Macfarlane set for second 2019 acquisition after 'solid' H1
Thursday, August 22, 2019
Macfarlane Group has seen a slight rise in sales for H1 2019 despite difficult conditions in certain sectors, and has eyes on another acquisition for the second half of the year.
Turnover increased year-on-year from £102m to £107.5m for the Glasgow-headquartered packaging giant, reporting an increase of 5.4% in its results released today (22 August). The increase has been attributed to growing sales in its packaging distribution business to £93m and its labels manufacturing wing, which is 21% higher year-on-year.
However, sales fell by 1.5% in the company’s packaging design and manufacture department, due to weaker demand from sectors such as automotive and high-street retail largely attributed to Brexit uncertainty.
Chief executive Peter Atkinson said: “There are some particular sectors in the UK market that have had softer demand for the first half of this year and we have been impacted because we have exposure to them, but as we are spread across of range of sectors we have been able to compensate.
“In terms of labels, we have got growth in resealable labels due to new contract wins and extensions to existing ones as resealable labels are beneficial to the environment by reducing food waste.”
Total turnover for packaging design and manufacture, and labels as a single manufacturing entity rose from circa £15m to £17.4m year-on-year.

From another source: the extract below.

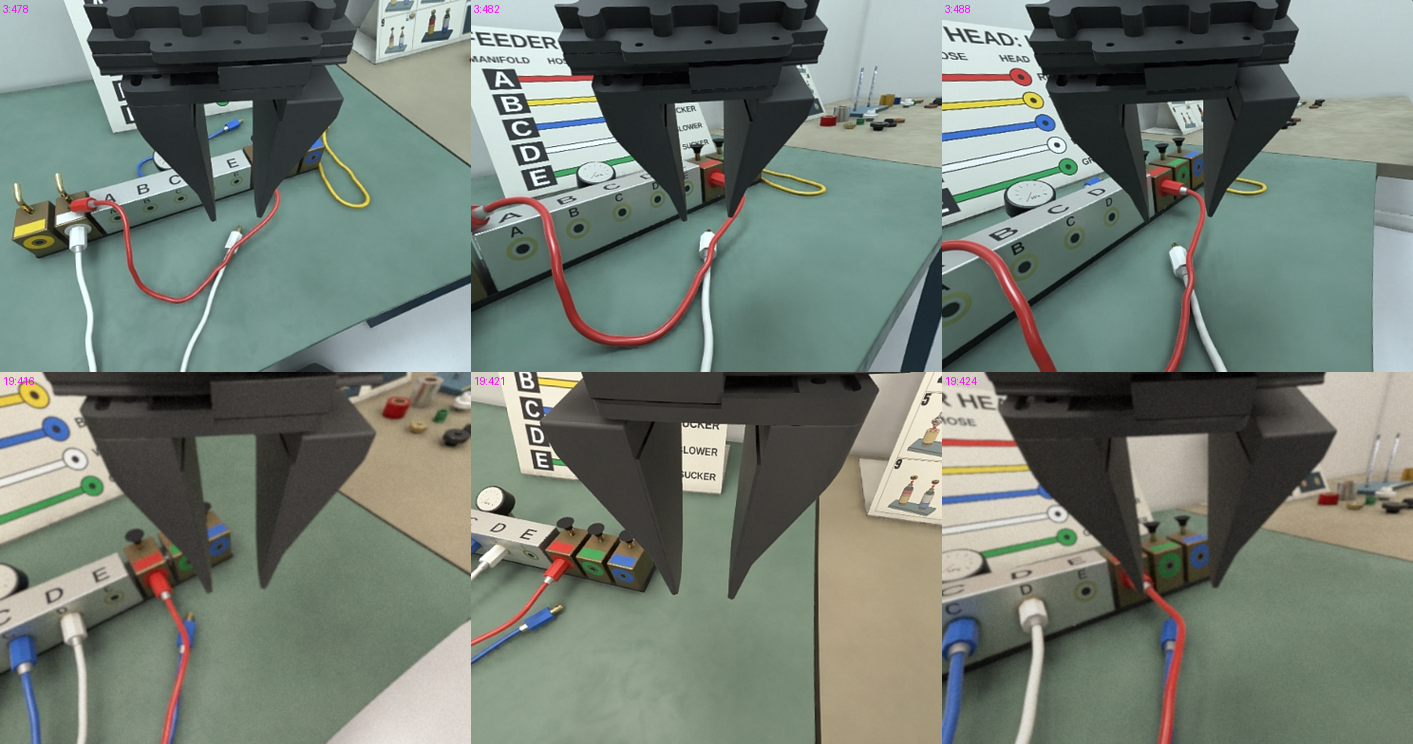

Macfarlane continued its acquisition streak in the first half of the year with the acquisition of Aylesbury protective packaging distributer Ecopac, adding £6m turnover to the group. The firm’s integration is “progressive extremely well”, according to Atkinson.
Looking ahead, finance director John Love said the group was working towards a second acquisition for the year in H2 in order to keep up a consistent run.
He said: “We have got an established pipeline of potential acquisitions and we would like to do another in the second half of the year.
“Over the past few years, and hopefully over the next few, we would like to keep up a rate of a couple a year and, based on our pipeline, this is not unrealistic.”
According to Atkinson, Macfarlane is 8% ahead of last year and optimistic about the second half of 2019. However, the prospect of a no-deal Brexit hangs over the country and the group has been putting measures in place to make sure it is ready for the eventuality.
Of its 1,000 employees across 36 UK sites, Macfarlane employs 30 European nationals that it working with to prepare for any problems. It is also working on its own strategic stockholding for clients and that of its EU-based suppliers and doubled the capacity of its South West distribution facilities to do so.
In a bid to save on costs, the group is also looking to consolidate its property footprint. It is set to close its Enfield site in September while transferring South East operations to new premises in Harlow, while transferring other work elsewhere.
Love said the next step would be a focus on consolidating in the East Midlands, where it runs a number of sites, in late 2020.
Atkinson concluded: “Our plan for the rest of the year is a continuation of what we have already been doing with acquisition plans and organic growth.
“There will be no dramatic shifts to our strategy. We have a good team in place and a good track record based on sound strategy and we will continue to execute that.”